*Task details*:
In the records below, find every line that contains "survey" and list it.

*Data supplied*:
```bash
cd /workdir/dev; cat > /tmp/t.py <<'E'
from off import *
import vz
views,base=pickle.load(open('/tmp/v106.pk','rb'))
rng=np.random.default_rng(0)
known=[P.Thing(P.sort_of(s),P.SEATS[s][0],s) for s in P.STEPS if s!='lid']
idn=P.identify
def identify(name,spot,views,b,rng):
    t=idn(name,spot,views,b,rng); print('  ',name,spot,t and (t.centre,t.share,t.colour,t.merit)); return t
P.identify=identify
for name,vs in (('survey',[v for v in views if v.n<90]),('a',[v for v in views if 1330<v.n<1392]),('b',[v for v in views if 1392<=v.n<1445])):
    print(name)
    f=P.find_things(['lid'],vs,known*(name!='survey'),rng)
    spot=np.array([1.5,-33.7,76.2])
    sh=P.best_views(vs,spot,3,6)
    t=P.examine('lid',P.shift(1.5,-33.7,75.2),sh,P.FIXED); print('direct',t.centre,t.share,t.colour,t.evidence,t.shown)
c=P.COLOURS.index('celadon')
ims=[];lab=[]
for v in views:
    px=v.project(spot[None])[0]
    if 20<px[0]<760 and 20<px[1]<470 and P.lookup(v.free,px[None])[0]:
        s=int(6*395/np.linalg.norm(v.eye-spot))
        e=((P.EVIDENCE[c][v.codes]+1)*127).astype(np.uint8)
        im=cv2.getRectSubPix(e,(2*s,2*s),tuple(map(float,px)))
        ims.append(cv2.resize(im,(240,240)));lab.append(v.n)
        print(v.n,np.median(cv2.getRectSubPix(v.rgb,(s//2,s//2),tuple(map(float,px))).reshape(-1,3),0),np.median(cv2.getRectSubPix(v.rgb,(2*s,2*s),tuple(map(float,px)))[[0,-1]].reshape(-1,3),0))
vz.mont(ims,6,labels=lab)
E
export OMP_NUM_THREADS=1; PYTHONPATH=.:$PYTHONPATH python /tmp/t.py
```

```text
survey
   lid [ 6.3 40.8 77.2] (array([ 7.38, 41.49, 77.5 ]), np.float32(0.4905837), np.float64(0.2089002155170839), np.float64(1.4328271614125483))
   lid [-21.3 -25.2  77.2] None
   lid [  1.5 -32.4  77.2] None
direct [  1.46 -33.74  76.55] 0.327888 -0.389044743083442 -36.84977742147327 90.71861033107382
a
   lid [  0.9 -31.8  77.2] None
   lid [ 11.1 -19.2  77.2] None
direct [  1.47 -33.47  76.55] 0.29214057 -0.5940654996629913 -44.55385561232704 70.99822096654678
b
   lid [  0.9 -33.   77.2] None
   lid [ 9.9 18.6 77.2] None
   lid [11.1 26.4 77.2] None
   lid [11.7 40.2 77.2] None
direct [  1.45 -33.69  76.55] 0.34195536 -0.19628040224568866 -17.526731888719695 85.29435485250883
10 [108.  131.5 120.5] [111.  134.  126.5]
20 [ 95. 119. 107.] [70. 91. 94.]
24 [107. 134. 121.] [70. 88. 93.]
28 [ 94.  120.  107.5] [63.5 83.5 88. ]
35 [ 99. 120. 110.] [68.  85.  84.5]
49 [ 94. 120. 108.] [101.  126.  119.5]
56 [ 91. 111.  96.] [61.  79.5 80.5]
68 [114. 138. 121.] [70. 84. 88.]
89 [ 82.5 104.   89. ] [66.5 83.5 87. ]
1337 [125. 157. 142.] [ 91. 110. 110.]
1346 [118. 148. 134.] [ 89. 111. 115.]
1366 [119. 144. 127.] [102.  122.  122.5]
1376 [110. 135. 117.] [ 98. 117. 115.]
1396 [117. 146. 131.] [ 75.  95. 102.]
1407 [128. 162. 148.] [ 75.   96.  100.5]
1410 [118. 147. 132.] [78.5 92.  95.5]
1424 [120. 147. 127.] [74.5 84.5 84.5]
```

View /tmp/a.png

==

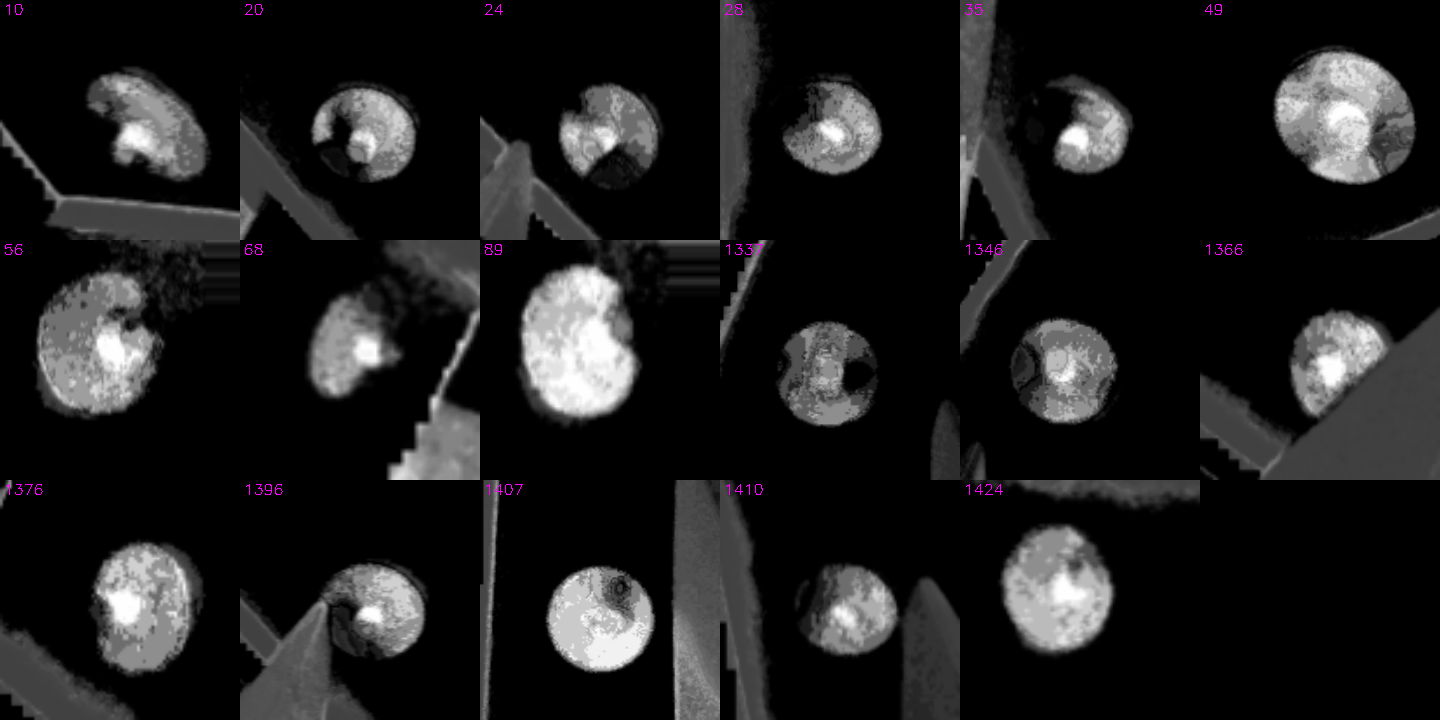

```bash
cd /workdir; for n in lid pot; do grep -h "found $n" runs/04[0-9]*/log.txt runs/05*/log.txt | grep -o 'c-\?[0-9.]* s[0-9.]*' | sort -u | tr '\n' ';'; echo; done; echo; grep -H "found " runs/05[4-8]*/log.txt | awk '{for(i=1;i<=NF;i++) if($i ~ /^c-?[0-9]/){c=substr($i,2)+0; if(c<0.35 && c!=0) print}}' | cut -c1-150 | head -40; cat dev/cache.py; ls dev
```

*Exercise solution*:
for name,vs in (('survey',[v for v in views if v.n<90]),('a',[v for v in views if 1330<v.n<1392]),('b',[v for v in views if 1392<=v.n<1445])):
    f=P.find_things(['lid'],vs,known*(name!='survey'),rng)
survey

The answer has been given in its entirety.